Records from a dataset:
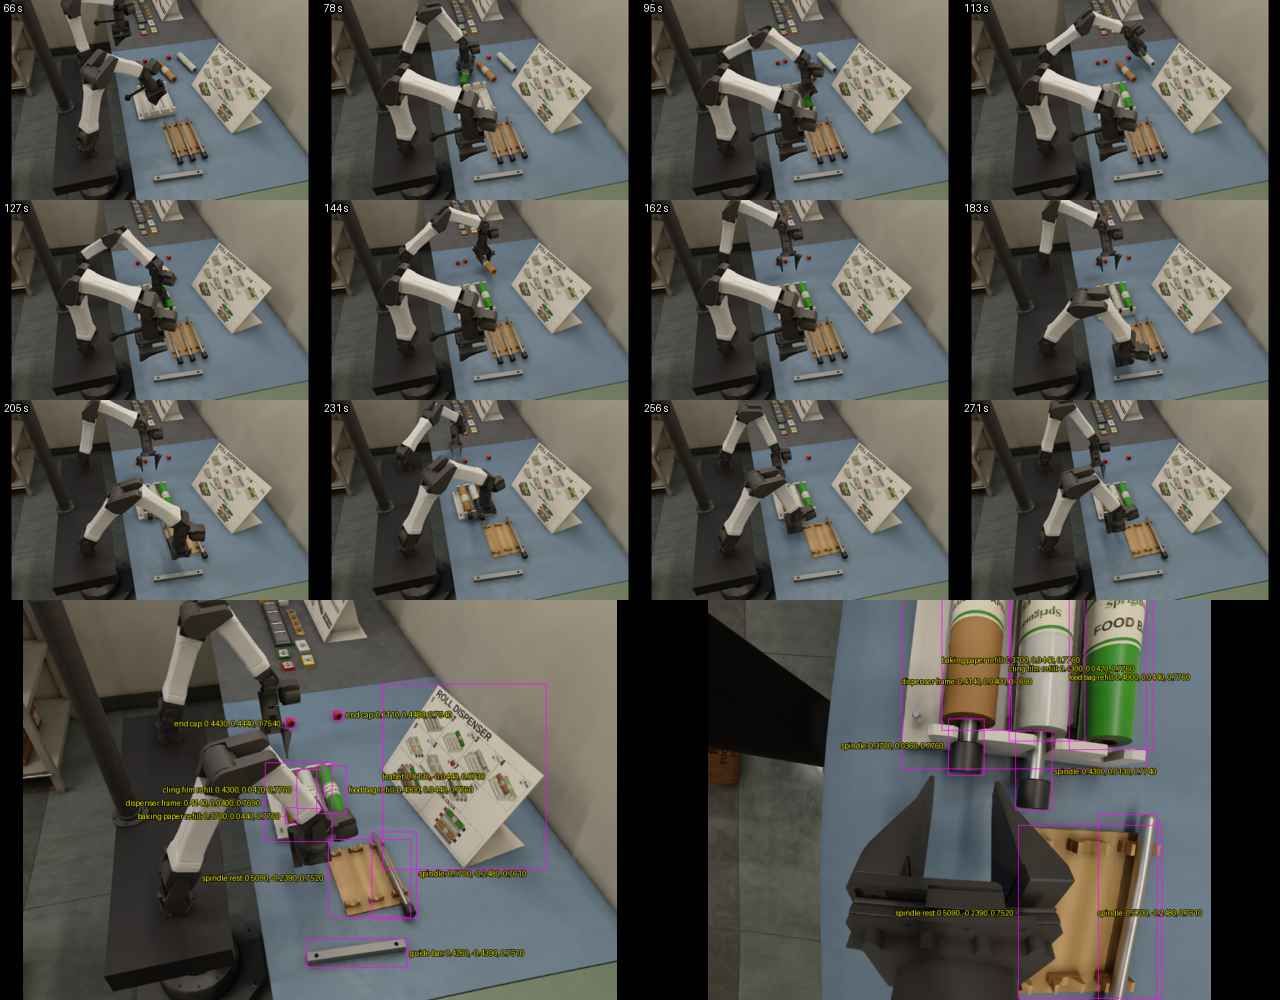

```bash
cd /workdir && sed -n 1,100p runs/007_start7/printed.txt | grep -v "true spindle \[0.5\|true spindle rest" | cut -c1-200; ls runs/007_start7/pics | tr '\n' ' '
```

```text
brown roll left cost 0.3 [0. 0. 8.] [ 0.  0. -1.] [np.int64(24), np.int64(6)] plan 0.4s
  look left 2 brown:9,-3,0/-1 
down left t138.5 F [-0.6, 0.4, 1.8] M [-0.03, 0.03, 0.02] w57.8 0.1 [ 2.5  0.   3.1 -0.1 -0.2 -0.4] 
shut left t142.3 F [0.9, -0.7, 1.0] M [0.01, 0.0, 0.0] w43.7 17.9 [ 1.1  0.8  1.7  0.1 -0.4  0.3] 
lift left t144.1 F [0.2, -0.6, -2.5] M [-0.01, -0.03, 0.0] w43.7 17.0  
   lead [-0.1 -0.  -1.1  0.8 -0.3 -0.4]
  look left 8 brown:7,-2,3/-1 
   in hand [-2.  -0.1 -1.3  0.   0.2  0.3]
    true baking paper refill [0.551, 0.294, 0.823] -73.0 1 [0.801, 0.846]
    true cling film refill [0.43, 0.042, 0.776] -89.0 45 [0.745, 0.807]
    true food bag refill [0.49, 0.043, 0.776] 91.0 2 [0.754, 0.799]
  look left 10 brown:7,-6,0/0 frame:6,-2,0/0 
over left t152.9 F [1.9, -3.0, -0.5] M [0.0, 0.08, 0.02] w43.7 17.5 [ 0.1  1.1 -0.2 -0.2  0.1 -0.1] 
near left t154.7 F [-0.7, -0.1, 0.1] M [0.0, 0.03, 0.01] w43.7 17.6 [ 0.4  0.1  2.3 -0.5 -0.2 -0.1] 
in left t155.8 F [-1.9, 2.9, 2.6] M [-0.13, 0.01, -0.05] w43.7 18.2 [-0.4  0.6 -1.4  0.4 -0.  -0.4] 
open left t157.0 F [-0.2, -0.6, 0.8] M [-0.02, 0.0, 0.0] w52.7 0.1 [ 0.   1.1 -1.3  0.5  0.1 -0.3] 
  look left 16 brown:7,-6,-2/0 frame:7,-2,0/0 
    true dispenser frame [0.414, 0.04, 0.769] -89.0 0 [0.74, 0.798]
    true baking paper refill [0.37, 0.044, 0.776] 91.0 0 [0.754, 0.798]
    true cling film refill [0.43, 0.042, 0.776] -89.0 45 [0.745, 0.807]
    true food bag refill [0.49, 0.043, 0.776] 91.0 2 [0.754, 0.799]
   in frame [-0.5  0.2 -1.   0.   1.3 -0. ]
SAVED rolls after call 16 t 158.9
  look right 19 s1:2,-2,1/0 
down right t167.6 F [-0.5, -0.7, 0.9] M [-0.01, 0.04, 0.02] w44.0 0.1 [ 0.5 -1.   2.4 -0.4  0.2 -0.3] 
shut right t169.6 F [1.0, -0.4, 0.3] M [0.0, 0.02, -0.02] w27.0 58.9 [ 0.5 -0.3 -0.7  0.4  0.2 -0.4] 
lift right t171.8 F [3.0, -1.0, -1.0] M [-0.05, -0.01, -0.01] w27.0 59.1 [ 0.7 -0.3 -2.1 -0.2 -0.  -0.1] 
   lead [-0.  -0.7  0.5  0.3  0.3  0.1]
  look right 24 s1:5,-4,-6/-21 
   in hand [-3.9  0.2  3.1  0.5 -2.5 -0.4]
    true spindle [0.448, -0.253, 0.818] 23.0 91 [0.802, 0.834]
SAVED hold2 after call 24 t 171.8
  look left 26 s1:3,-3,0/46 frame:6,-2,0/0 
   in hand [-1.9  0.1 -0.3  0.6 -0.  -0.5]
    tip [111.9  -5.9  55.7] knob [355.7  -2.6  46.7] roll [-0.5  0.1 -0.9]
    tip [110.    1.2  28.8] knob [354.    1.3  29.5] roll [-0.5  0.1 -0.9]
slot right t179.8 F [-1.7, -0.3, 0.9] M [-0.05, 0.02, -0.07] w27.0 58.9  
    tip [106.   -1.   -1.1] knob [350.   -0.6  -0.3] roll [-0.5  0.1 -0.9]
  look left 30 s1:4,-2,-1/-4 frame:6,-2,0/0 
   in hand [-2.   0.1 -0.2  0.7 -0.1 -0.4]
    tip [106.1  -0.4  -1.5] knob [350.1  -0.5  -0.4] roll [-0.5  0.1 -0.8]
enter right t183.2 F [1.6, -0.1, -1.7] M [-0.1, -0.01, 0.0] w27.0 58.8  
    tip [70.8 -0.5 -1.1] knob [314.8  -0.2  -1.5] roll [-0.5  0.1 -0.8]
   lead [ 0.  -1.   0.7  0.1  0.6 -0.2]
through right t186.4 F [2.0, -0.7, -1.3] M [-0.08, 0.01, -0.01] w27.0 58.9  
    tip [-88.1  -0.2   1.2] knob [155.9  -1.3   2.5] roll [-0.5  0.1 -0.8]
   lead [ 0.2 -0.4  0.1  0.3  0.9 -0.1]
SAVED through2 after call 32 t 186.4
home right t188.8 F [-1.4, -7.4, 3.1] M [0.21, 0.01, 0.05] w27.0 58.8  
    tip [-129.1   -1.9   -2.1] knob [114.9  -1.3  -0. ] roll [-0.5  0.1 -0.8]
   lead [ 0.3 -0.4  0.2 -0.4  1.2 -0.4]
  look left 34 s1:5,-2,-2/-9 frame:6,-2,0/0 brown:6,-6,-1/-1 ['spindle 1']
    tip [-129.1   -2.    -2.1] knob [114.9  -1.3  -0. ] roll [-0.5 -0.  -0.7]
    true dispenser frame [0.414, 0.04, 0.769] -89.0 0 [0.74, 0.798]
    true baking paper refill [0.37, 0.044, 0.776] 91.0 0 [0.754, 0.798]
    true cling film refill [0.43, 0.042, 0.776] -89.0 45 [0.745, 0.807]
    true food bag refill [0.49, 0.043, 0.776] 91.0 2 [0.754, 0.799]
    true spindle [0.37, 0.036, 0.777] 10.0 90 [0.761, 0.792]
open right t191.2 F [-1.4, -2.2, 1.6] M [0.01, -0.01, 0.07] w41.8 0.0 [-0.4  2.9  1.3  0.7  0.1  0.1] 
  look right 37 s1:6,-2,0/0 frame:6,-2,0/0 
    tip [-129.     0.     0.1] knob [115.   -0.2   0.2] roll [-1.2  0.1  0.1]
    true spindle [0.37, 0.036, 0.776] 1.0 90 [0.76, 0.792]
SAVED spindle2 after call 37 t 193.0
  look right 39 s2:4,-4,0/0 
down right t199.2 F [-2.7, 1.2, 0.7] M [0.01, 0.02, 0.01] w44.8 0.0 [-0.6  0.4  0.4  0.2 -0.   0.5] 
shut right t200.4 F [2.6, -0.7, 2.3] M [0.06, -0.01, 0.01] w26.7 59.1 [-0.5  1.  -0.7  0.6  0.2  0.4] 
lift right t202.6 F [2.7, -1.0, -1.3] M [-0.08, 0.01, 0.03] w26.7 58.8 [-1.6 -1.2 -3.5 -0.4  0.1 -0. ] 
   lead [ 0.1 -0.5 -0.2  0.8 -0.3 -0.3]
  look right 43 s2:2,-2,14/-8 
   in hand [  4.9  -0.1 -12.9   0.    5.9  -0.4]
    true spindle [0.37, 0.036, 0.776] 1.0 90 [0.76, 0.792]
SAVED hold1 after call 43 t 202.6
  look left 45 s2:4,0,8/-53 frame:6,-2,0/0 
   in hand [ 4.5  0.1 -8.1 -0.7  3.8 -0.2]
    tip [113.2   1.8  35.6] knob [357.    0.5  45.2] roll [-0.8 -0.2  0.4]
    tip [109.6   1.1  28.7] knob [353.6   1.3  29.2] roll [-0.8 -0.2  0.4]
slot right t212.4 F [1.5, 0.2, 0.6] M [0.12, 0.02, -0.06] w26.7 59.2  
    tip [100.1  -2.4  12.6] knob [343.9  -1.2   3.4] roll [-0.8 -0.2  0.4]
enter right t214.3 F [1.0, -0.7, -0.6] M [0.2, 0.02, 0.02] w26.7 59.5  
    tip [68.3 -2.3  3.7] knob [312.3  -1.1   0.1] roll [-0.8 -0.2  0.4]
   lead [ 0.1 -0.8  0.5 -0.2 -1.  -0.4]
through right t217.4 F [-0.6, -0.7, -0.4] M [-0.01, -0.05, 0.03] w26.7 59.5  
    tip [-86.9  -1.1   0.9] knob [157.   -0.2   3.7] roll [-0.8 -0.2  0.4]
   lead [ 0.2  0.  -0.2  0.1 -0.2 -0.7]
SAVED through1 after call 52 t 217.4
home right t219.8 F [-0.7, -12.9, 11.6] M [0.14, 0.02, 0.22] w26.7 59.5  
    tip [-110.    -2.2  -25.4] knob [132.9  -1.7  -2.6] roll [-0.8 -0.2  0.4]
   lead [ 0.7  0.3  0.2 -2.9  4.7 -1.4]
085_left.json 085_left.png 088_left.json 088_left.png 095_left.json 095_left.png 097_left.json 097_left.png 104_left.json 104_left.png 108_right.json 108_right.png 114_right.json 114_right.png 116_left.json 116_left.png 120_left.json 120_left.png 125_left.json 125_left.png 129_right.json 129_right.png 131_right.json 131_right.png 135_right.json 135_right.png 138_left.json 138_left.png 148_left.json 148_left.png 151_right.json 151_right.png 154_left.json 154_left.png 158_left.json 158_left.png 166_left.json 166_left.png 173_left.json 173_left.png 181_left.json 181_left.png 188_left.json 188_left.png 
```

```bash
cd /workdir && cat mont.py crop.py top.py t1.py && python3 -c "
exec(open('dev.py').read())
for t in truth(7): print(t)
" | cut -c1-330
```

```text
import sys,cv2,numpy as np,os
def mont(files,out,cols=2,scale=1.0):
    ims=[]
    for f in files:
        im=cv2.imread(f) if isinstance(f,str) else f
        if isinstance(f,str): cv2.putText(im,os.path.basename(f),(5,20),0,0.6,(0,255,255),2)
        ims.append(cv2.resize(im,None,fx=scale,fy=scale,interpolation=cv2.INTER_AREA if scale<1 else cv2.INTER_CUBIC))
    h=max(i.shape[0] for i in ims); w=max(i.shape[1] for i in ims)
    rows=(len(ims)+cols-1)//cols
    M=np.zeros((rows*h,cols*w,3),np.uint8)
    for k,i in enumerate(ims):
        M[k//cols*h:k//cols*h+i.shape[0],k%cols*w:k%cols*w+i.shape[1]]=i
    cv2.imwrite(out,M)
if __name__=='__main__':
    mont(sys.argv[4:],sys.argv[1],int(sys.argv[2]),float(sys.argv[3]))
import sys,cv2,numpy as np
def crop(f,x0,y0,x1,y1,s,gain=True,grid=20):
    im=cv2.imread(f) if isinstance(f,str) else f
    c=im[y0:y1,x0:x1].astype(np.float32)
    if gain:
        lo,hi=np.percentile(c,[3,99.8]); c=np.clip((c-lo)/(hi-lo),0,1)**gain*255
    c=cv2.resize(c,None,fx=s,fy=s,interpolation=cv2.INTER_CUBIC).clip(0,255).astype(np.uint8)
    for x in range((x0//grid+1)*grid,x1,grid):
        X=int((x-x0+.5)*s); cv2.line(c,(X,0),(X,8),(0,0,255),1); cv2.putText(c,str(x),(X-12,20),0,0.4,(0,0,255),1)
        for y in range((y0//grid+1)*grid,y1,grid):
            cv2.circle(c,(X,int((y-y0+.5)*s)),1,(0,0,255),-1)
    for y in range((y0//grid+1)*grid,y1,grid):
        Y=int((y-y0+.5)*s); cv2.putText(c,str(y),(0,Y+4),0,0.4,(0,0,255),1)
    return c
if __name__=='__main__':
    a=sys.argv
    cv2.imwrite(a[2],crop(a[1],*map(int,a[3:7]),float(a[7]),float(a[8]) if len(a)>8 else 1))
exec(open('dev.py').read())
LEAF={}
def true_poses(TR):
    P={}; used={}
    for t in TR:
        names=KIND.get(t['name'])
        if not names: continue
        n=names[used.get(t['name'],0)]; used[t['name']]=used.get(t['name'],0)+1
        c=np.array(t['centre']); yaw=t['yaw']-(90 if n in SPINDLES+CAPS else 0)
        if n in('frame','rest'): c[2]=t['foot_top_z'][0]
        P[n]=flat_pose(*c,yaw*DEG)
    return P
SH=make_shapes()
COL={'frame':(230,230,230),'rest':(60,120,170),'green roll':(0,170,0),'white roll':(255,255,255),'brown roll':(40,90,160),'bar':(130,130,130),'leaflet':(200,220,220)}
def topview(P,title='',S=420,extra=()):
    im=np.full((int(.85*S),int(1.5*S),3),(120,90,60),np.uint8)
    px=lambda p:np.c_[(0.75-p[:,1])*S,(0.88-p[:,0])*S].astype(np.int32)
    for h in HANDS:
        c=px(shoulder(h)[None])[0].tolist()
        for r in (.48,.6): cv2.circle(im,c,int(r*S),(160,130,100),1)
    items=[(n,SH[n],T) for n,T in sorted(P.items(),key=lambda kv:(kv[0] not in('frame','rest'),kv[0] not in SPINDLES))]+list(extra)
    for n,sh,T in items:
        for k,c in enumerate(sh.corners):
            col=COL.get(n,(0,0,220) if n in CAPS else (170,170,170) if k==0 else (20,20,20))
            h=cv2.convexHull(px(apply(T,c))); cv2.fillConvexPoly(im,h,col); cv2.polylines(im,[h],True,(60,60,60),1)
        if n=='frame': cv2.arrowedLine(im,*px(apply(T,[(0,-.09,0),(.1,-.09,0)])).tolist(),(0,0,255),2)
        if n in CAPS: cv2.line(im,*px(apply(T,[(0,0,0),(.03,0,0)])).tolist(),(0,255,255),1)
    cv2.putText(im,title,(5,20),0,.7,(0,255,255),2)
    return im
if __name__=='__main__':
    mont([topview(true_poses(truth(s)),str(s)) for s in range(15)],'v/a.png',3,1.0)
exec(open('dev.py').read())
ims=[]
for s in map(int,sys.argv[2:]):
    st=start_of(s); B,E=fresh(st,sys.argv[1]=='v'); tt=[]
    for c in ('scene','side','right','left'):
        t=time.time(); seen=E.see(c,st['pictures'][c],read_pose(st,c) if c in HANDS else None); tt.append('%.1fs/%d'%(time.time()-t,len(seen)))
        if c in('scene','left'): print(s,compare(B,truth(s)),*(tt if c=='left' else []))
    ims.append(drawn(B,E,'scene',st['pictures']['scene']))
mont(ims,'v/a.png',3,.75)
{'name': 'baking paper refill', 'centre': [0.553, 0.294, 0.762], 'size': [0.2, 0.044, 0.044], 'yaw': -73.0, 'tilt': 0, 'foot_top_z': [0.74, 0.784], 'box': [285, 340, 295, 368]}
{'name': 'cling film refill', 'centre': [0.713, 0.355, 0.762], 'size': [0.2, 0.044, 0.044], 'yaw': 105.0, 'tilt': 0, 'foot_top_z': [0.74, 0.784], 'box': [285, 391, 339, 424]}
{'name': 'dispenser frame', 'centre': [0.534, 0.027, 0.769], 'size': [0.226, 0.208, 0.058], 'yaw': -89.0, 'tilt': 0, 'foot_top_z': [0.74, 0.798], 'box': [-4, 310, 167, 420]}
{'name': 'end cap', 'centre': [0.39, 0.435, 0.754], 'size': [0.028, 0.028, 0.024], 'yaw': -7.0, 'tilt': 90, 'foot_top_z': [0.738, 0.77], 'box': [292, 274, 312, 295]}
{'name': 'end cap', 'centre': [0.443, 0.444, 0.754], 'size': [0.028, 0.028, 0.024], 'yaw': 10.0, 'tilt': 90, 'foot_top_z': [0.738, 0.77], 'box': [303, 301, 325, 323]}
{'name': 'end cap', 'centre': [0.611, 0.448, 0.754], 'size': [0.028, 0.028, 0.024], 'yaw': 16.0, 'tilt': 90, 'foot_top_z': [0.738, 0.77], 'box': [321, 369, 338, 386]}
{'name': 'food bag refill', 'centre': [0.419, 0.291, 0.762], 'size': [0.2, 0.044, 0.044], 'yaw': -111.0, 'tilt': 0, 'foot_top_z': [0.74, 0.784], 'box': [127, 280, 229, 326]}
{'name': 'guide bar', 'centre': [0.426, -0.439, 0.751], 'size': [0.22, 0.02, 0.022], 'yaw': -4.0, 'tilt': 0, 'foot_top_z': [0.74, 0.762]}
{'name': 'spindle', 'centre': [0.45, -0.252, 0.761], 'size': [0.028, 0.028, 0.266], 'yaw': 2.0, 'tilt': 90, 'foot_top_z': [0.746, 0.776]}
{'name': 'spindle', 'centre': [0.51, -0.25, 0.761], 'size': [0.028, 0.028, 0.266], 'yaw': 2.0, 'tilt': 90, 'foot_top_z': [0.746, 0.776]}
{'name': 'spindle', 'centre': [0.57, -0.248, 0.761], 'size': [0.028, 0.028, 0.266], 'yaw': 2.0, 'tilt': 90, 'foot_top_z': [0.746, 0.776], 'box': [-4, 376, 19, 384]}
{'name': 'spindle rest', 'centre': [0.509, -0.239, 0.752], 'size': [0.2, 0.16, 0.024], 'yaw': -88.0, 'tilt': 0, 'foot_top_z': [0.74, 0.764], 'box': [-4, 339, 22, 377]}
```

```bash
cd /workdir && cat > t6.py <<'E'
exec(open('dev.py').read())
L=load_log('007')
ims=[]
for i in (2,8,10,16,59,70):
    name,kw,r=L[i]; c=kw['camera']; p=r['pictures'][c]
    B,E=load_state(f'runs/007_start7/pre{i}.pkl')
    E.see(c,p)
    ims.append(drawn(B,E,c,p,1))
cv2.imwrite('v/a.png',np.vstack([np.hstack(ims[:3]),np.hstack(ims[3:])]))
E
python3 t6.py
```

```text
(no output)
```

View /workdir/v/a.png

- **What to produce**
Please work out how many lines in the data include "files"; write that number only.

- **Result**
2